Diciamolo subito: quando smetti di giocare a calcio a certi livelli, il vuoto che lascia quello sport è una roba difficile da colmare. Alcuni aprono scuole calcio, altri vanno in televisione a fare commenti tecnici, qualcuno sparisce dai radar completamente. Andrea Ranocchia ha scelto una strada diversa. Ha preso un grembiule e ha cominciato a cucinare. Sul serio.

Non è una di quelle storie di ex calciatori che si mettono ai fornelli per moda o per riempire il tempo. Ranocchia ci ha costruito sopra qualcosa di concreto, con una presenza sui social che è cresciuta in modo genuino, con una comunità di follower che lo segue per le ricette, per il modo in cui racconta il cibo, per quella naturalezza che evidentemente non aveva perso nemmeno dopo anni di spogliatoi e partite.

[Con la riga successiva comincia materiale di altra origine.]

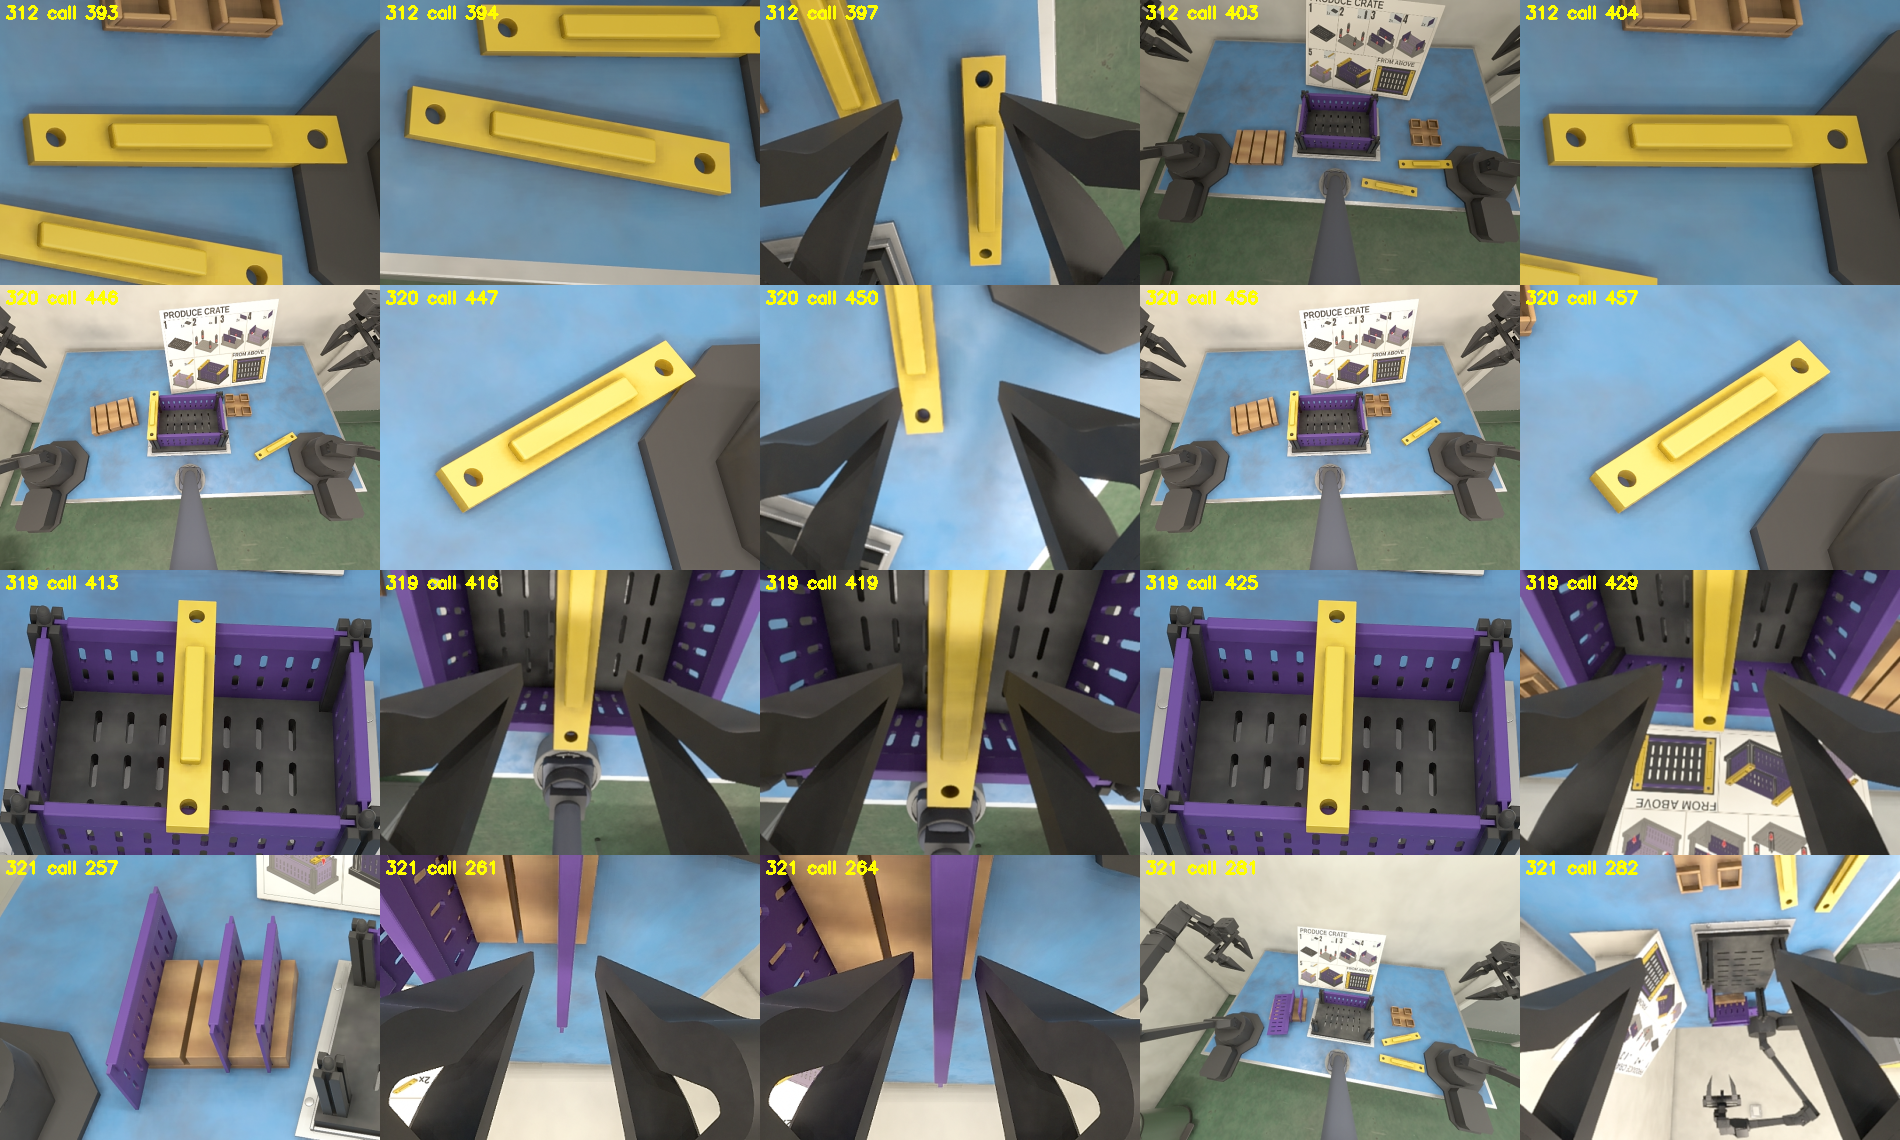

TikTok, carbonara e una passione vera

Il salto su TikTok è stato quello che ha cambiato tutto. Perché Instagram va bene, ci sono tutti, ma TikTok ha un modo diverso di fare girare i contenuti, di portarti davanti a persone che non ti cercavano e che poi diventano tuoi follower perché un algoritmo ha deciso che potresti piacergli. E Ranocchia su quella piattaforma ha trovato la sua dimensione.

La carbonara, ovviamente. In Italia se parli di cucina sui social prima o poi finisci a parlare di carbonara, è quasi una legge non scritta. Ma lui non si è fermato lì. Gli asparagi, per esempio, sono diventati uno dei suoi cavalli di battaglia recenti, con ricette che mescolano tecnica e semplicità, quel tipo di approccio che piace perché non mette in soggezione chi guarda e pensa “anch’io potrei farcela”.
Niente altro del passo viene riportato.